While we are more than 99.9% similar in our genetic makeup, there is approximately 0.1% of DNA which makes us unique. Changes in the sequence of nucleotides, also called polymorphisms, can cause differences in the character or amount of protein encoded by a given gene. This is reflected in many characteristics, such as eye colour, muscle structure, body height, body weight, metabolism of caffeine, lactose, fats and carbohydrates, needs for vitamins, etc.
In principle, all genetic variants are normal, but some of them have virtually no impact while others have a significant impact on our metabolism or even the risk of developing various diseases.
Genetic variants or polymorphisms indicate a change on a certain location of the DNA, where two or more different alleles can be present. Two unrelated individuals can differ in about one hundred thousand to one million genetic variations, but most of these differences do not have a significant effect on physiology and nutritional needs.
When we talk about genetic variants, we usually use the term genotype – which simply refers to the exact state of the certain genetic variant. For instance, we say that someone’s genotype is GG or AA. The genotype is part of the genetic makeup which, together with the environment, forms the uniqueness of each one of us.
Genes are parts of our DNA sequence which carry information for the production of proteins. They are located in 23 pairs of human chromosomes. Chromosomes appear in pairs: one comes from the mother and the other from the father. Thus, every person has two copies of each gene (with the exception of sex chromosomes in males).
One variant from a given gene is called an allele. The two alleles can be identical or different. We all have the same genes, it is just that some people have different versions (variations in DNA sequence).
Genetics is a scientific field that deals with genes – their molecular structure and function, their expression and occurrence in populations, connected to heredity and the study of the relationship among organisms.
Who and what we are is largely determined by our DNA. The DNA is essentially present in the nucleus (core) of every cell of our body. It determines our appearance, how we respond to environmental factors (e.g. sunlight, nutrients, physical activities…) and to a certain extent our behaviour too. Our DNA is unique – comparable to a fingerprint. In the whole world, no two persons have an identical DNA (except identical twins).

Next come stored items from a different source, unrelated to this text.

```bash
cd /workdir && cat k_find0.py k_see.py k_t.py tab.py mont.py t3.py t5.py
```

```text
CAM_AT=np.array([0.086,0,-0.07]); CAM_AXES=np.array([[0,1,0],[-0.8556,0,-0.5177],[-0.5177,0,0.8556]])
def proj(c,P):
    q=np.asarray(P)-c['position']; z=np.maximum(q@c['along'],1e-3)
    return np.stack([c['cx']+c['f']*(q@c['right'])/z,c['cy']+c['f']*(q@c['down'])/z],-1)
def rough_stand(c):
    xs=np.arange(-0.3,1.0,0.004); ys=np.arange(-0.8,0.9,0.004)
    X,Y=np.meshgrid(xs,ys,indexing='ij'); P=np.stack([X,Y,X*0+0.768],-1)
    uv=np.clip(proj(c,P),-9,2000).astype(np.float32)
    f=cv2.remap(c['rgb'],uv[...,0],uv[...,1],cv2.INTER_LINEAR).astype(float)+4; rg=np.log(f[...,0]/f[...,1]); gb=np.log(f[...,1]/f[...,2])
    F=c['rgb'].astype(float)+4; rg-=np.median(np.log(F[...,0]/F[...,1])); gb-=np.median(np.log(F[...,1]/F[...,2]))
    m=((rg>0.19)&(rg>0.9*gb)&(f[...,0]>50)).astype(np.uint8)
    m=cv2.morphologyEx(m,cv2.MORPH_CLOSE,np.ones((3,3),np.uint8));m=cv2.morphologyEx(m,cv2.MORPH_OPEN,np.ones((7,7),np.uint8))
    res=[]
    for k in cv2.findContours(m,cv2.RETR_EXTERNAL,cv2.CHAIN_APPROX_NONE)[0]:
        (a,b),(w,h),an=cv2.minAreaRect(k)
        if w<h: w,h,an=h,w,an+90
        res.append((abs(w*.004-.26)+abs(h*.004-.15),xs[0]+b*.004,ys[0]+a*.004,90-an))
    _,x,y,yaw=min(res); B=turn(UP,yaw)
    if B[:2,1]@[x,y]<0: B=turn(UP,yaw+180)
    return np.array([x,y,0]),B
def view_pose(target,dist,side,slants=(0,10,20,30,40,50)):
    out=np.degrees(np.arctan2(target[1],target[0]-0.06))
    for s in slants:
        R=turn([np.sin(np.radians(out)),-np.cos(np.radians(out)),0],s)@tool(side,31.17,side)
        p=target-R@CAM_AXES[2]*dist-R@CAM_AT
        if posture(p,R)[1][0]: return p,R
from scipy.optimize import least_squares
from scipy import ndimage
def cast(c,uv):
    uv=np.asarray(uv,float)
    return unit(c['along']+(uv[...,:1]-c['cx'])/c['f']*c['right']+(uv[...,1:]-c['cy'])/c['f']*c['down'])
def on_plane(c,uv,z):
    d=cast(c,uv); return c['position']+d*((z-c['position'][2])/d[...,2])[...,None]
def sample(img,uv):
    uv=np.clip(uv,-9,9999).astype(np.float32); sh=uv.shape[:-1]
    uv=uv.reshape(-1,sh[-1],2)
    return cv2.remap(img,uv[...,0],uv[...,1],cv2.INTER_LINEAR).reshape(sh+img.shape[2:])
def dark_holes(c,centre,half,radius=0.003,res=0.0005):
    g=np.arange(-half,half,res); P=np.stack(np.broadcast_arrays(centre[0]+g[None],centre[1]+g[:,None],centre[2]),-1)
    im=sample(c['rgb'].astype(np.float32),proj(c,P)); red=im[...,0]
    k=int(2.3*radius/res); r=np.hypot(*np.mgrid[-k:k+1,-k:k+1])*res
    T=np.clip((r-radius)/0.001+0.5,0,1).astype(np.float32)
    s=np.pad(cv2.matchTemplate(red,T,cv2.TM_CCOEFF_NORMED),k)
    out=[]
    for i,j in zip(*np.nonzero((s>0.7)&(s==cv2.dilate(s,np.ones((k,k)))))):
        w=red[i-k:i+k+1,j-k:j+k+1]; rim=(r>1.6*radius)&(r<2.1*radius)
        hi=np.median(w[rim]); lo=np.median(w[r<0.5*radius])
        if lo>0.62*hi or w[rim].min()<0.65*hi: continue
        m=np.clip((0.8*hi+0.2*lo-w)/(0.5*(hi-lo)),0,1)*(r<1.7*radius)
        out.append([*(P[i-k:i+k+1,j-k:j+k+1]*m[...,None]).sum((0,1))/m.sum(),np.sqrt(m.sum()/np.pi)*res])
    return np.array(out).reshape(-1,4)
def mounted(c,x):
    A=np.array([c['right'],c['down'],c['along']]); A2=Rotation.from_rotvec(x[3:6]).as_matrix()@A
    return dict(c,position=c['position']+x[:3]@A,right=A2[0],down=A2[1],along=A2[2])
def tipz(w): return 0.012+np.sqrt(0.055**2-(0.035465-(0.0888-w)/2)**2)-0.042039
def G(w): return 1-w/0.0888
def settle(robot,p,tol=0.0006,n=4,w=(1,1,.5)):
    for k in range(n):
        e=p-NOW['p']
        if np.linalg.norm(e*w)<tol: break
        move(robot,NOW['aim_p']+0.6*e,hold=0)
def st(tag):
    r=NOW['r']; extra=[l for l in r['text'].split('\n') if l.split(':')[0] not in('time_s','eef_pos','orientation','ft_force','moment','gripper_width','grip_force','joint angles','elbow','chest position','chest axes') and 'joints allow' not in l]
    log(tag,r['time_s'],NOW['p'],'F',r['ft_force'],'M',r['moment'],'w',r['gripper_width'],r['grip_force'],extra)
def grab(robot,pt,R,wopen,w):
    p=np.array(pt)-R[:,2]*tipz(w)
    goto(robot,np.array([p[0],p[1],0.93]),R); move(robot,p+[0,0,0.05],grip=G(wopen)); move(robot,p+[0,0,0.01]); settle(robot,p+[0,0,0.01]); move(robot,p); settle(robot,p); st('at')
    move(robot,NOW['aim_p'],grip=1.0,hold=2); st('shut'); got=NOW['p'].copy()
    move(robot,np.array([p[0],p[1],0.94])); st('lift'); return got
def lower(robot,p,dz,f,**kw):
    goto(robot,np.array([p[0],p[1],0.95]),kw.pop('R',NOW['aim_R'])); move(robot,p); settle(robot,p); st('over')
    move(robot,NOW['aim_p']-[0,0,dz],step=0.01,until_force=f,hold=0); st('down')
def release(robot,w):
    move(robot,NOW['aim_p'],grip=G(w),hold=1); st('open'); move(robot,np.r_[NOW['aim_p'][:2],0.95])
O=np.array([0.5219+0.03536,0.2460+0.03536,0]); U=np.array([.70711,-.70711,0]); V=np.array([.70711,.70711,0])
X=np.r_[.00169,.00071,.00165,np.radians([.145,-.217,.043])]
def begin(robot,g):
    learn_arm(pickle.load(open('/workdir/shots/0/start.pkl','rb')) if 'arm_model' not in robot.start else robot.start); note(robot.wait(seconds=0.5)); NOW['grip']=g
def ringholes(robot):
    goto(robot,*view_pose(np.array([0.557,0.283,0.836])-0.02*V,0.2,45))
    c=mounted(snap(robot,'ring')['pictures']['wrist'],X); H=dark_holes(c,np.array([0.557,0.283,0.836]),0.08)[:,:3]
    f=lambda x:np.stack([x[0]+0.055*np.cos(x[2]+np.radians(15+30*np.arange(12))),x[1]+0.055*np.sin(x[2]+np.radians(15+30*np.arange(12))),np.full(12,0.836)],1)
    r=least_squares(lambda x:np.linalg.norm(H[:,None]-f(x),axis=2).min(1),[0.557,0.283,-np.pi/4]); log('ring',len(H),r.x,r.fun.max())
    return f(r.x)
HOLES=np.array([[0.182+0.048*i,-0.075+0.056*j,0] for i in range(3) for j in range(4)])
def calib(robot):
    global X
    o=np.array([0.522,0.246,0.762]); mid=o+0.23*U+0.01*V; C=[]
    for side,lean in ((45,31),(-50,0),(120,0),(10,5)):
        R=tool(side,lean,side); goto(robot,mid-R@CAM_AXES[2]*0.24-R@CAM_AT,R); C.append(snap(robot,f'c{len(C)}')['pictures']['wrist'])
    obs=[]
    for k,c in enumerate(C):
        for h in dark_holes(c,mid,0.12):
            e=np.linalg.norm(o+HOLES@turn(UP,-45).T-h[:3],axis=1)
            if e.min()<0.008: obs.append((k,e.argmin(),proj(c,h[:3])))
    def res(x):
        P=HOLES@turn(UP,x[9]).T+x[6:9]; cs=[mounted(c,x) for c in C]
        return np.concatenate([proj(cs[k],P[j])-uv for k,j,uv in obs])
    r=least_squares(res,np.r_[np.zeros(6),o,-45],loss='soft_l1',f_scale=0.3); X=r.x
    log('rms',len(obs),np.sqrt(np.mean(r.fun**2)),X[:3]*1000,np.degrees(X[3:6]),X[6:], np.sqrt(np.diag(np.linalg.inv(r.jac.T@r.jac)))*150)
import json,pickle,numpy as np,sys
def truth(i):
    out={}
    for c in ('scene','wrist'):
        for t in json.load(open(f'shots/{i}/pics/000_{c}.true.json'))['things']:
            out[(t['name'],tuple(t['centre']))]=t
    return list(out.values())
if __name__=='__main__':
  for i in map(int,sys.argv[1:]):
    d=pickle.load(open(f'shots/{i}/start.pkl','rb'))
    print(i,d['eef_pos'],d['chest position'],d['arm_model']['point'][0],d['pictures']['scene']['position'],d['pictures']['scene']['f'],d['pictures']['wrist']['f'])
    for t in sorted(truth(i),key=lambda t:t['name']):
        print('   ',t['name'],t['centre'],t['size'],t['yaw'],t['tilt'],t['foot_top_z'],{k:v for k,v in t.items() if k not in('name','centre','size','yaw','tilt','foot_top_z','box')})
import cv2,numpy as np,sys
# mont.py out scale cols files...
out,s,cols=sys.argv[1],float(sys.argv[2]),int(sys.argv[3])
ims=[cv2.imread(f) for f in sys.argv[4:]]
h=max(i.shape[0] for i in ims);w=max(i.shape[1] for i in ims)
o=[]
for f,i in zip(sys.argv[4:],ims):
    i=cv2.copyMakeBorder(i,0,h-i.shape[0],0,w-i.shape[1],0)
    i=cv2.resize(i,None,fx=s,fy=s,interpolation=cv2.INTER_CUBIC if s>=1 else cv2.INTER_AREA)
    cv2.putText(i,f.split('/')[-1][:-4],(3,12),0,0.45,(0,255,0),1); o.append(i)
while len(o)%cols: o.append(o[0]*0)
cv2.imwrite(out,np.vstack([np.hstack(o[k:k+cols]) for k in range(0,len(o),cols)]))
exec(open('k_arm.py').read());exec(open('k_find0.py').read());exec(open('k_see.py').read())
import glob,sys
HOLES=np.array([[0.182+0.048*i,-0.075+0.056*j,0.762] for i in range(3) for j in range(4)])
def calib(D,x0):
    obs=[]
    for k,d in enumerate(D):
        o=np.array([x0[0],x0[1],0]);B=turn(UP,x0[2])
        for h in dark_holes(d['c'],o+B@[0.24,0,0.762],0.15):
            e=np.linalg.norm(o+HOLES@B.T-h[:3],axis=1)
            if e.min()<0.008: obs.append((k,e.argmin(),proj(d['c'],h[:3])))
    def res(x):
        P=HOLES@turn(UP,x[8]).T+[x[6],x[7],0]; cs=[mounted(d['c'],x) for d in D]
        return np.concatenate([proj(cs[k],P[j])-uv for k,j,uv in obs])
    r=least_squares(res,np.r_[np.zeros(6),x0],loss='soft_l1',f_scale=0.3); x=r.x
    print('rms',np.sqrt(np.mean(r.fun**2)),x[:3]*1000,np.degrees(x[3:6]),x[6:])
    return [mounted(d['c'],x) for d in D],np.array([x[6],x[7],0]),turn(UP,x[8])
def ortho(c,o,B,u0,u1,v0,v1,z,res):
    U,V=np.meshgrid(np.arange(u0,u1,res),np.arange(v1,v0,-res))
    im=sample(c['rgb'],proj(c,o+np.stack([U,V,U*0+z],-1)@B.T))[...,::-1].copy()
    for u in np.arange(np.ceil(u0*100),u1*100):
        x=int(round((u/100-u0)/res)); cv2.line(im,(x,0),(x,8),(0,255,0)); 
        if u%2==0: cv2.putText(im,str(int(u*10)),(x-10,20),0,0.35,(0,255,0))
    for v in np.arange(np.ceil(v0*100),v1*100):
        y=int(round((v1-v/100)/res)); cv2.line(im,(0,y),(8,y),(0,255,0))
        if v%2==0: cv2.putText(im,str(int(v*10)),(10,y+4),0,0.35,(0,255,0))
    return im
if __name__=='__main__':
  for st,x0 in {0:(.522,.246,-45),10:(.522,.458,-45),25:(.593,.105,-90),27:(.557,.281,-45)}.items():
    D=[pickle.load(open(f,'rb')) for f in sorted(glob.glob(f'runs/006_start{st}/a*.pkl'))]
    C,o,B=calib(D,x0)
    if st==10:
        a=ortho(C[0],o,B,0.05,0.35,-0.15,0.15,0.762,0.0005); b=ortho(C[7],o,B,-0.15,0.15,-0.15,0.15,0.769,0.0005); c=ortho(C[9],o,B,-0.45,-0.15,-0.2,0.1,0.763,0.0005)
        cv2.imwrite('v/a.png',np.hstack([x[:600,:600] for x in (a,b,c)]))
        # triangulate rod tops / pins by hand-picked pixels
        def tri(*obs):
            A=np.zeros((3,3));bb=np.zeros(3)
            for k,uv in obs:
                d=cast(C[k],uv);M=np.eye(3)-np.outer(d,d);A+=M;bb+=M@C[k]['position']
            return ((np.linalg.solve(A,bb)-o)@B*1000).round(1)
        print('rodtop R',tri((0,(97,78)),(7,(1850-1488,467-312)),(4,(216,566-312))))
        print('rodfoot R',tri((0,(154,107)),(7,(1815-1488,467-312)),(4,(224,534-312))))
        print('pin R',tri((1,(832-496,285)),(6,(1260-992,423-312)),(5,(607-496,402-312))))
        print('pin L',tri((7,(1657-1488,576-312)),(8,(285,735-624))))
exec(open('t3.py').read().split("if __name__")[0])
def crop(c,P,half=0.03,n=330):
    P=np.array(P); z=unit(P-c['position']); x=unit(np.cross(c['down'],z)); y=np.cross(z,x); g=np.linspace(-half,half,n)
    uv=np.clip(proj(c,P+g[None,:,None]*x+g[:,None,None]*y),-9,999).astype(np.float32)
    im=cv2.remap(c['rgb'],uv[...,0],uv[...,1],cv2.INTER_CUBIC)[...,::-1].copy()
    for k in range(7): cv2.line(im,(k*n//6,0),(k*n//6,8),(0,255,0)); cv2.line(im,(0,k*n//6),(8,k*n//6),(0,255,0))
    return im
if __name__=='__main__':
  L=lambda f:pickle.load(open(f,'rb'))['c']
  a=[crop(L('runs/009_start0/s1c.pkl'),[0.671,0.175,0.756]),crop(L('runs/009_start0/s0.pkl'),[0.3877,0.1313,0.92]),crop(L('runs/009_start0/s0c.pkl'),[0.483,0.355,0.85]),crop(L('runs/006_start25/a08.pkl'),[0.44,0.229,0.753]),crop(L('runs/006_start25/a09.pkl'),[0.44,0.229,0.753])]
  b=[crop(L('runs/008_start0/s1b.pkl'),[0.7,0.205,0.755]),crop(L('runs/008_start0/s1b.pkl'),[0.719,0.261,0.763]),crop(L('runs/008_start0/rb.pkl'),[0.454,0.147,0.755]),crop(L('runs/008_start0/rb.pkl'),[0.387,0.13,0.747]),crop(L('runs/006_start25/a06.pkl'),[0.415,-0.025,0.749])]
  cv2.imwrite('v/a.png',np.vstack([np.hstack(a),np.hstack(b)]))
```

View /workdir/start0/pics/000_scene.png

Our genes are certainly an important parameter. However, lifestyle, sport, nutrition and many other factors influence our body. Having performed the DNA diet test NutriFit helps us to make appropriate changes.
A nutrigenetic analysis is the branch of genetics that analyses how our bodies handle nutrients and can be used to create an individually tailored diet and lifestyle plan based on individual predispositions.
Some people are more susceptible to become overweight or they metabolise certain substances or nutrients poorly, for example, caffeine, nicotine or alcohol. Knowing this kind of information enables us to better understand our specific needs and act accordingly. If we know our DNA, we can turn this information to our advantage and adjust our diet and lifestyle to positively affect our health and well-being.
Nutrigenetics is a scientific discipline that studies genetic variants in our DNA and evaluates their impact on our metabolism and body characteristics, which influence our nutritional needs. Nutrigenetics focuses on the analysis of genetic variants that can be controlled with diet and lifestyle changes. Because each one of us has a different genetic makeup, our nutritional needs are also specific and unique.